Senior Manager, Vaccines CMC RA

Role Summary

Lead and deliver Chemistry, Manufacturing, and Controls (CMC) regulatory strategies for vaccines. Manage global CMC regulatory activities across development, registration, and lifecycle management. Collaborate with cross-functional teams to ensure compliance and drive innovation.

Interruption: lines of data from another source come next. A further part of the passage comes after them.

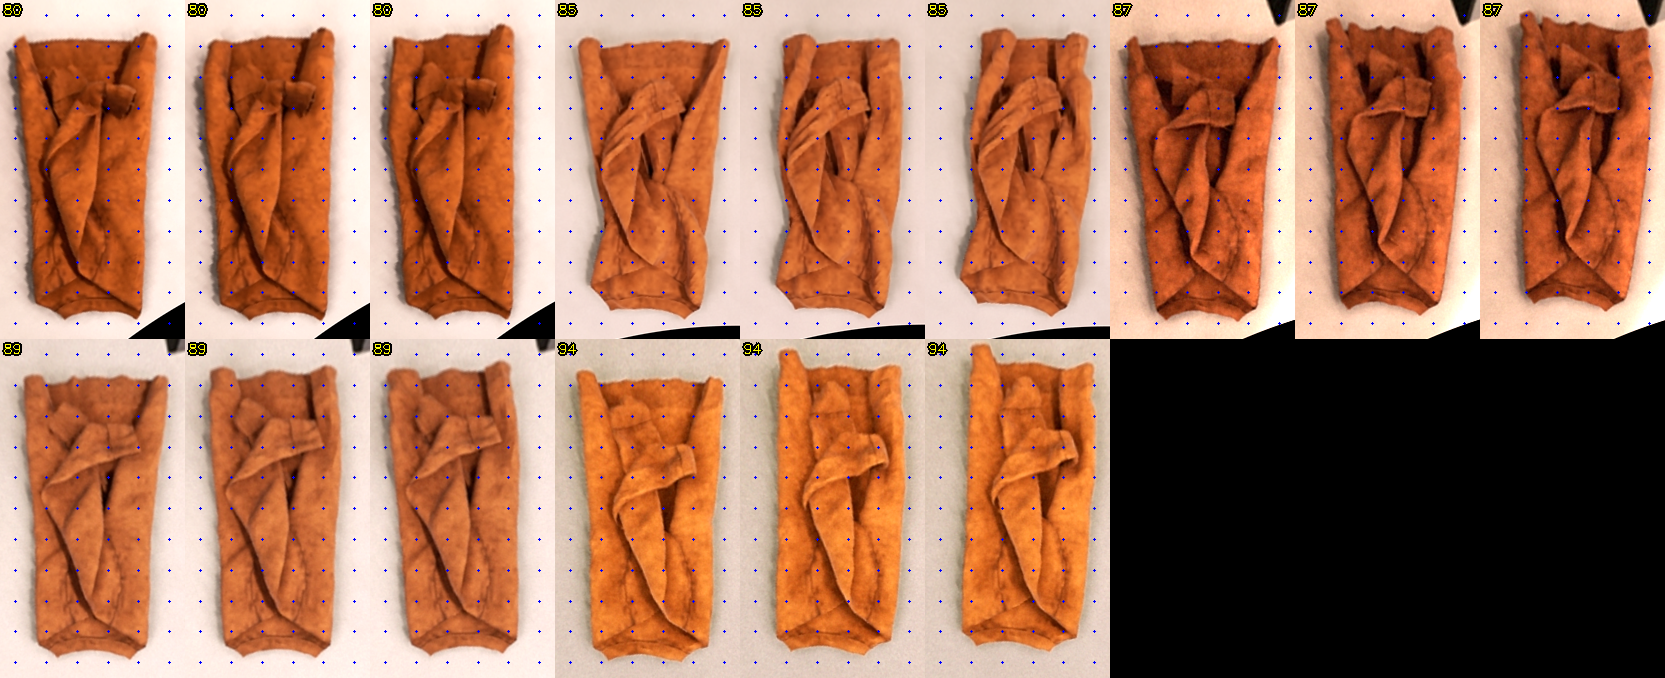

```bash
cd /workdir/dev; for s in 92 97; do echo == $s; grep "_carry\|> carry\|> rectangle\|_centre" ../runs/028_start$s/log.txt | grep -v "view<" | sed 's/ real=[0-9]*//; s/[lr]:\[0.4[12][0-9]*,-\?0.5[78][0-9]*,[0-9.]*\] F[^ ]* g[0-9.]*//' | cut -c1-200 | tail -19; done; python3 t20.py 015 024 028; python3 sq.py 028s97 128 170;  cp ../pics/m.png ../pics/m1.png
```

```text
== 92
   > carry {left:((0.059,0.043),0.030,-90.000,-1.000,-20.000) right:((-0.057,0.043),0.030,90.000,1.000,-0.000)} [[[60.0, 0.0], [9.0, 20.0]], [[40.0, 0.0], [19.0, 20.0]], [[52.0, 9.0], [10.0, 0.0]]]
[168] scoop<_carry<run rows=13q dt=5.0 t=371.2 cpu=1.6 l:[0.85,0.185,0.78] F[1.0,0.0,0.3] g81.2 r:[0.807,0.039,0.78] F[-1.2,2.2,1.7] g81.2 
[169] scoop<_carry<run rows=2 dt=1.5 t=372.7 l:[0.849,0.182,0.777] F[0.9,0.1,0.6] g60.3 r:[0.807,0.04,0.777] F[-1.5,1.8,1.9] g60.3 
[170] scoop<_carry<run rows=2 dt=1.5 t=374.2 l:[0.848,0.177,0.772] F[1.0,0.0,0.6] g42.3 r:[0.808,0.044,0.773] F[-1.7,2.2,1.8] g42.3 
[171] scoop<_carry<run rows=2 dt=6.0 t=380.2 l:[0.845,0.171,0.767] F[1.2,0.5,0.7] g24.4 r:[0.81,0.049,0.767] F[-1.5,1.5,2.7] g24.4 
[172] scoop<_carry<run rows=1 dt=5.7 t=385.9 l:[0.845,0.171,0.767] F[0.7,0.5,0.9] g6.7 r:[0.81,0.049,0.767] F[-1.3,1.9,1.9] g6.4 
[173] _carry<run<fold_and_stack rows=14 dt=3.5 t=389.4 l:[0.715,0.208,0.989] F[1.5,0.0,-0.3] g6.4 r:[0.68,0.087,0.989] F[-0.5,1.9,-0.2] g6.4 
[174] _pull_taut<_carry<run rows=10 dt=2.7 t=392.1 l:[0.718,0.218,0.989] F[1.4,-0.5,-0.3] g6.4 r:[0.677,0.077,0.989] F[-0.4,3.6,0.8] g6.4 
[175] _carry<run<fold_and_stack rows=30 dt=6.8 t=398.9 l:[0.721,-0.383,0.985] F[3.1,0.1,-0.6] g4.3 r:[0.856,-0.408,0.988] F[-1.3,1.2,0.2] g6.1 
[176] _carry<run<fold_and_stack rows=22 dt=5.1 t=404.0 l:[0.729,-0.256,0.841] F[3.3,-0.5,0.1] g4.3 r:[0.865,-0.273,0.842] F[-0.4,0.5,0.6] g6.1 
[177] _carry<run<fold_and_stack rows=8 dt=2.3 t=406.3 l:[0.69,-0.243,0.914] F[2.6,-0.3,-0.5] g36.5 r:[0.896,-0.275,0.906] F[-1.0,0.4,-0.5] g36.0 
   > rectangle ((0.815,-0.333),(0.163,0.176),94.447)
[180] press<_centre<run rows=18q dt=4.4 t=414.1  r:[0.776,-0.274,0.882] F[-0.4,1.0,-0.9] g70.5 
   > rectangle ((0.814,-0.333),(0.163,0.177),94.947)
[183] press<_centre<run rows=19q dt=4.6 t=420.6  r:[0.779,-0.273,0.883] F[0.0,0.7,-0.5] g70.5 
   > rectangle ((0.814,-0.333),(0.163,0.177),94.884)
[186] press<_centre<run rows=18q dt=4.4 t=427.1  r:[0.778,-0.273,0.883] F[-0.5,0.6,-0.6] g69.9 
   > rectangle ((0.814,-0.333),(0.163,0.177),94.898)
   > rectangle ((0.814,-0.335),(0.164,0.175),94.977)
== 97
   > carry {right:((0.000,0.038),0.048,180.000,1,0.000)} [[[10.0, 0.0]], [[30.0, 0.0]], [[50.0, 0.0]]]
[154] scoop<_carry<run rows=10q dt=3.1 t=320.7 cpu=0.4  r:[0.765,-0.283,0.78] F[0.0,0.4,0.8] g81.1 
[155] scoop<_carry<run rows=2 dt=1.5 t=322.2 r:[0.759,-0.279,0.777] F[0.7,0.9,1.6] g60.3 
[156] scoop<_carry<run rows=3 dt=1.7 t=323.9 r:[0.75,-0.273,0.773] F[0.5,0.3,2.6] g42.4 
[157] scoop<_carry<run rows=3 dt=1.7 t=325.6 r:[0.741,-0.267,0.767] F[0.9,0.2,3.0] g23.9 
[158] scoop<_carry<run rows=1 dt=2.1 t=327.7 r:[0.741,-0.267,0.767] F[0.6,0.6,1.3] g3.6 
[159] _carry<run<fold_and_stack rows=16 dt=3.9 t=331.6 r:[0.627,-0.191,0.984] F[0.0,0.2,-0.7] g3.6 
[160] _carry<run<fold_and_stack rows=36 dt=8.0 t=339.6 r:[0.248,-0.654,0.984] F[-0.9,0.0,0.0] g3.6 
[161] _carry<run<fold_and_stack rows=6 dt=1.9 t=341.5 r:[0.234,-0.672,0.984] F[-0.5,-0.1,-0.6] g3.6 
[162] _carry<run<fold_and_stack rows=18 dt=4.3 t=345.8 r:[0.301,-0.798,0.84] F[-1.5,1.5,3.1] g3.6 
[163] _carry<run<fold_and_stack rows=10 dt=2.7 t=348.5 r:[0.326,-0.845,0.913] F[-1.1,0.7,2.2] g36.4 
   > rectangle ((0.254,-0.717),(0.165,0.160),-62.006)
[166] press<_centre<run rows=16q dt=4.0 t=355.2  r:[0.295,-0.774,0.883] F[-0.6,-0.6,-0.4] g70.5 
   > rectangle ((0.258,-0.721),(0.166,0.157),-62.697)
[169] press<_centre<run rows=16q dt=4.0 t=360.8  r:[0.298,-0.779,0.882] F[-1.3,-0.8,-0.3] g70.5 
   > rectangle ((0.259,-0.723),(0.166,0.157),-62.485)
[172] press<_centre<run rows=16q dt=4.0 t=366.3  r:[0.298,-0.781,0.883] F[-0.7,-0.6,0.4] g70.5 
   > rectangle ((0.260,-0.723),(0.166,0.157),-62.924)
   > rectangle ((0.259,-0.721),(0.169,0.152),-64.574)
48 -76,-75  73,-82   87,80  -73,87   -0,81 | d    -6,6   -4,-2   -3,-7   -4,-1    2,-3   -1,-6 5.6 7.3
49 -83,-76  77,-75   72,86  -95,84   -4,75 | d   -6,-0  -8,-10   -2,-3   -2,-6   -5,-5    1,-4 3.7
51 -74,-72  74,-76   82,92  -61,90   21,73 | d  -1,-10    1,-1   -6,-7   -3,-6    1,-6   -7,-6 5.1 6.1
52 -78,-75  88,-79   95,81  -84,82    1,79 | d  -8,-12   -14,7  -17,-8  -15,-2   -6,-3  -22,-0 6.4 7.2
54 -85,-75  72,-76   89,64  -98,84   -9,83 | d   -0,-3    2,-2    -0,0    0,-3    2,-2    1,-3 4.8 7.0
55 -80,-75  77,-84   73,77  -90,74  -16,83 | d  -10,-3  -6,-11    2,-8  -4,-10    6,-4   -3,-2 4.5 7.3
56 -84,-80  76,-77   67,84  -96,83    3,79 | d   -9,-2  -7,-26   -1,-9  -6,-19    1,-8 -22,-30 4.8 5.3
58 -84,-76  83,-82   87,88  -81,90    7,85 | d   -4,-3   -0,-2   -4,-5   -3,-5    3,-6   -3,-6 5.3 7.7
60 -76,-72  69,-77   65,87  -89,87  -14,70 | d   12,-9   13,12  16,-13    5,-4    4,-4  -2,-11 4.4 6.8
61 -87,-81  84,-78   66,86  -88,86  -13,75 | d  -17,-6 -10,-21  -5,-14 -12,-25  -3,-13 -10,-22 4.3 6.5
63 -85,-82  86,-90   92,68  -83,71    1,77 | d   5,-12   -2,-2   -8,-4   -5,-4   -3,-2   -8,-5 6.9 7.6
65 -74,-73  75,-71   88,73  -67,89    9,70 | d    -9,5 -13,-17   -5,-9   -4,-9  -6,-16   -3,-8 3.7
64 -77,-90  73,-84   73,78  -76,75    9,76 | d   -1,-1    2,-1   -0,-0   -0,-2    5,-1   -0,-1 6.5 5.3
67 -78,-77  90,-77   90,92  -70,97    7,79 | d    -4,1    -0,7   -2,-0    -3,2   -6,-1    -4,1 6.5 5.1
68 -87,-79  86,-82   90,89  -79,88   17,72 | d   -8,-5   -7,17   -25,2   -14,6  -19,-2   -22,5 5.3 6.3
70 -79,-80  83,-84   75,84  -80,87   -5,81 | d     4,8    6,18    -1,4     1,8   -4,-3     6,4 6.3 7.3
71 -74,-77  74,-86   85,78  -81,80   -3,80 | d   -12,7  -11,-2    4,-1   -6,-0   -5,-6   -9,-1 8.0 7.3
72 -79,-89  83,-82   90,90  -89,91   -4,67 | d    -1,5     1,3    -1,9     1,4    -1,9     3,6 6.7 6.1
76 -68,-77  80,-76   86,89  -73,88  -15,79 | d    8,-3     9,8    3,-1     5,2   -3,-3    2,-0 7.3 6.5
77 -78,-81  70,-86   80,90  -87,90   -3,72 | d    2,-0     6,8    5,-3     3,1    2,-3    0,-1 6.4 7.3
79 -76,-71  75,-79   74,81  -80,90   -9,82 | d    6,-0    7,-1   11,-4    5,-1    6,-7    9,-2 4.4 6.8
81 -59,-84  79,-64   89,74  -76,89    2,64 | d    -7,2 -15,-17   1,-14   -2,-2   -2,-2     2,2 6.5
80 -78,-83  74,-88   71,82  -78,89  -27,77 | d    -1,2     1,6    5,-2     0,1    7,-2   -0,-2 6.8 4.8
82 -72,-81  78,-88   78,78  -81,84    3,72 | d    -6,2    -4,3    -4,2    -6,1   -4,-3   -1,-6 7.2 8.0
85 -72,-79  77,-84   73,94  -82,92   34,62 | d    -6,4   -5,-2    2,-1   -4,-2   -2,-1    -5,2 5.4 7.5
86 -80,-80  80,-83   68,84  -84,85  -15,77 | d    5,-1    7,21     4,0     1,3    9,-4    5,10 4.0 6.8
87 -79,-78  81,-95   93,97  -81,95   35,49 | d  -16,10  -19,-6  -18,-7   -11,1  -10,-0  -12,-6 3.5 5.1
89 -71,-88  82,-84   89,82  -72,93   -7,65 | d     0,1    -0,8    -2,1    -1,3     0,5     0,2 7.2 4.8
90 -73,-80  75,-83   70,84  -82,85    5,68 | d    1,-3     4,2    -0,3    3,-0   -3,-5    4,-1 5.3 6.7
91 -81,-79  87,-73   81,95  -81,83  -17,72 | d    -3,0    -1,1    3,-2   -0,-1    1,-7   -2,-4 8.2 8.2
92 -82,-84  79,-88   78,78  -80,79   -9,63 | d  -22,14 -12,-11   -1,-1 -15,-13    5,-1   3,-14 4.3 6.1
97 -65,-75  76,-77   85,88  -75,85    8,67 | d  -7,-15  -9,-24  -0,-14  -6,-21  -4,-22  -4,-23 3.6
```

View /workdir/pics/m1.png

Based in Belgium with hybrid on-site and remote work.

Responsibilities

• Develop and implement CMC regulatory strategies for vaccines, ensuring compliance with global standards.
• Prepare and review technical regulatory documents to support submissions and lifecycle management.
• Provide regulatory advice to cross-functional teams, including R&D, manufacturing, and quality assurance.
• Lead discussions with regulatory authorities and represent the company in external engagements.
• Identify risks and propose mitigation strategies to ensure smooth regulatory processes.
• Mentor and train team members, fostering a culture of continuous improvement.

Qualifications

• Required: At least 6 years of experience in CMC regulatory affairs.
• Required: Strong knowledge of global CMC regulatory requirements and drug development processes.
• Required: Proven ability to manage multiple projects and meet deadlines.
• Required: Excellent communication and collaboration skills.
• Preferred: Master’s degree or PhD in a relevant scientific discipline.
• Preferred: Regulatory Affairs Certification (e.g., RAPS).
• Preferred: Experience leading teams and managing complex regulatory submissions.
• Preferred: Track record of effective negotiation with regulatory agencies.
• Preferred: Fluency in English; proficiency in French is a plus.

Education

• Bachelor’s degree in life sciences, pharmacy, chemistry, or a related field.